September 26, 2011|Dylan Hernandez

SAN DIEGO — The National League's triple crown of pitching all but his after the Dodgers' 6-2 victory over the San Diego Padres on Sunday, Clayton Kershaw stood in front of his locker and publicly thanked his teammates as if he were an actor or singer at the podium of an awards show.

Kershaw talked about the hitters who gifted him a couple of first-inning runs at Petco Park to send him on his way to his 21st win, which tied him with Ian Kennedy of the Arizona Diamondbacks for the most in the league.

The Cy Young Award candidate talked about Rod Barajas, who was behind the plate for the majority of his league-best 248 strikeouts.

And he talked about Kenley Jansen, who prevented the man he left on third base from scoring to ensure he would end the season with an earned-run average of 2.28, lowest in the NL.
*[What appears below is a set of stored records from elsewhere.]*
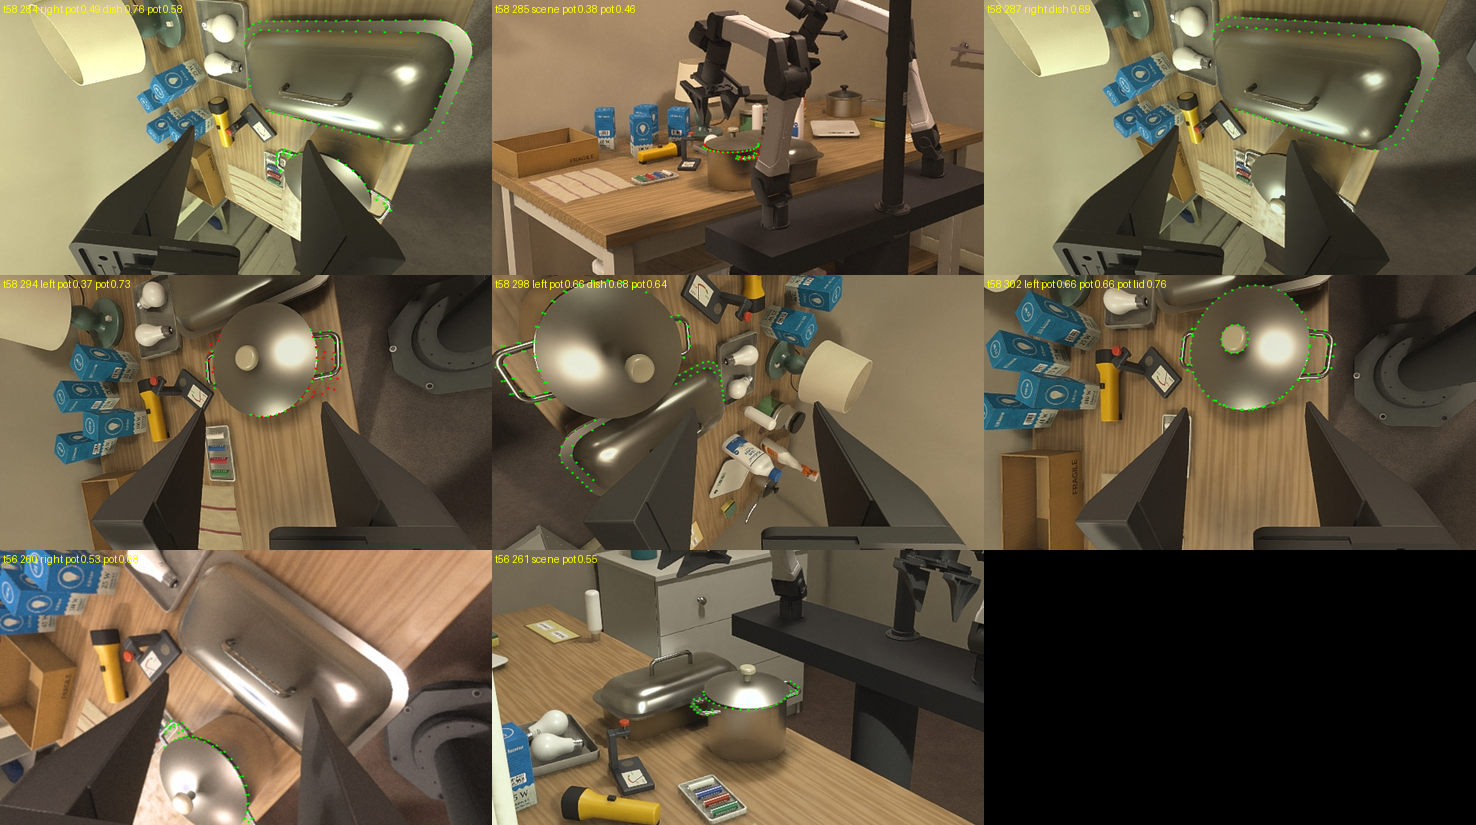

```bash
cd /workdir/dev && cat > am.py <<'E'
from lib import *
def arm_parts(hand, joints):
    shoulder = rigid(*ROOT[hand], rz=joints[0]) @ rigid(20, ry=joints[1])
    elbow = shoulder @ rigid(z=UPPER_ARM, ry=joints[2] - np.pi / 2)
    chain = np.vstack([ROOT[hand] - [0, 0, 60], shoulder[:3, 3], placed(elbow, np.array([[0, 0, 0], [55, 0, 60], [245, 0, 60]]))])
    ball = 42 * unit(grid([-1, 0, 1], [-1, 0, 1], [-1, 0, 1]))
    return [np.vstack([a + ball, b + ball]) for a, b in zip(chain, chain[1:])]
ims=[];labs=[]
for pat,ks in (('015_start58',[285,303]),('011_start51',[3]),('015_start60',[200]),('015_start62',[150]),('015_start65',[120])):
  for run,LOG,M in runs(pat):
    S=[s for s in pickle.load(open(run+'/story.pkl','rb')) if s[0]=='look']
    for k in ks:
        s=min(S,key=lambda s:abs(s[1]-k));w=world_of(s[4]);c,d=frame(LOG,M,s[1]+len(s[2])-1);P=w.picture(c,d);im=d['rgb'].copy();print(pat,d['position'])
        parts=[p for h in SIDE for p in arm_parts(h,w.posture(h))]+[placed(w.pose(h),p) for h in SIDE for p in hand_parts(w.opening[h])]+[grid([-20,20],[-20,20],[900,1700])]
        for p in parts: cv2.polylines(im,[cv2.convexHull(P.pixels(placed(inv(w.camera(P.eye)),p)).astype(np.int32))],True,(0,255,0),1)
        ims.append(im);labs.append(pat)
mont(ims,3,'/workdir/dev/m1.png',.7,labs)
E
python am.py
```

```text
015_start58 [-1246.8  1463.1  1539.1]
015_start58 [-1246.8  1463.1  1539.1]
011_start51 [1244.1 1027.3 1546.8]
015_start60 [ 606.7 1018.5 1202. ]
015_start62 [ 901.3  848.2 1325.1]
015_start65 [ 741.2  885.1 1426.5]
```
"Right now, with guys on base, I don't know if there's somebody in baseball you'd rather have than Kenley right now," Kershaw said.

That's because Jansen is striking out hitters at a record rate of 16.02 per nine innings, the highest single-season figure in major league history. Jansen replaced Kershaw in the eighth inning with one out and Alberto Gonzalez on third base. By striking out Will Venable and Cameron Maybin, Jansen made it virtually impossible for Cliff Lee of the Philadelphia Phillies to steal the ERA crown from Kershaw.

Kershaw's official line in his final start: 71/3 innings, two runs, four hits, six strikeouts and one walk.

"This is pretty awesome," Jansen said, "growing up together in the Dodgers' system, knowing each other for a while and kind of helping him out right now."

A converted catcher, Jansen was a part of another one of the most important moments of Kershaw's career.

"I caught his first game," Jansen said.

That was in the Gulf Coast League, to where Kershaw was assigned soon after the Dodgers made him their No. 1 selection in the 2006 amateur draft.

"You definitely could tell he wasn't going to be there long in the minor leagues," Jansen said.

But as high as expectations were for Kershaw -- when the left-hander was 19 years old, then-Dodgers manager Joe Torre compared him to Sandy Koufax -- he somehow exceeded them this season.

"He had the ability, but I don't know if he thought he was going to be this good so soon," said Matt Kemp, who is in pursuit of the hitter's version of the triple crown.

Unless Lee pitches 102/3 scoreless innings or strikes out 17 on Monday in his final start of the season, the 23-year-old Kershaw will become the 16th NL pitcher since 1900 to win the triple crown. The last to do so was Jake Peavy, then of the San Diego Padres, in 2007.

Kershaw's win total is the best by a Dodgers pitcher since Orel Hershiser won 23 games in 1988 and his ERA the lowest by a Los Angeles starter since Hershiser's 2.03 ERA in 1985.

The last time a Dodgers pitcher struck out more batters than Kershaw was in 1966.

The pitcher? Koufax.

"It's been an awesome year," Kershaw said. "I don't like to look at personal stuff too often, but now is the time I can start looking back a little bit."

The view in the opposing clubhouse was that he deserves the Cy Young Award, as Manager Bud Black, All-Star closer Heath Bell and infielder Orlando Hudson backed his candidacy.

Pointing out that he wouldn't learn the results of the balloting until after the World Series, Kershaw didn't sound too concerned about whether he would win.

"Right now, I'm just done," he said. "I'm already kind of mentally shutting it down."

Kershaw said he would run Monday and play catch with Hiroki Kuroda, as is his custom on days before Kuroda's starts.

"But I'm not going to lift weights," Kershaw said. "I'm going to watch baseball, front-row seats."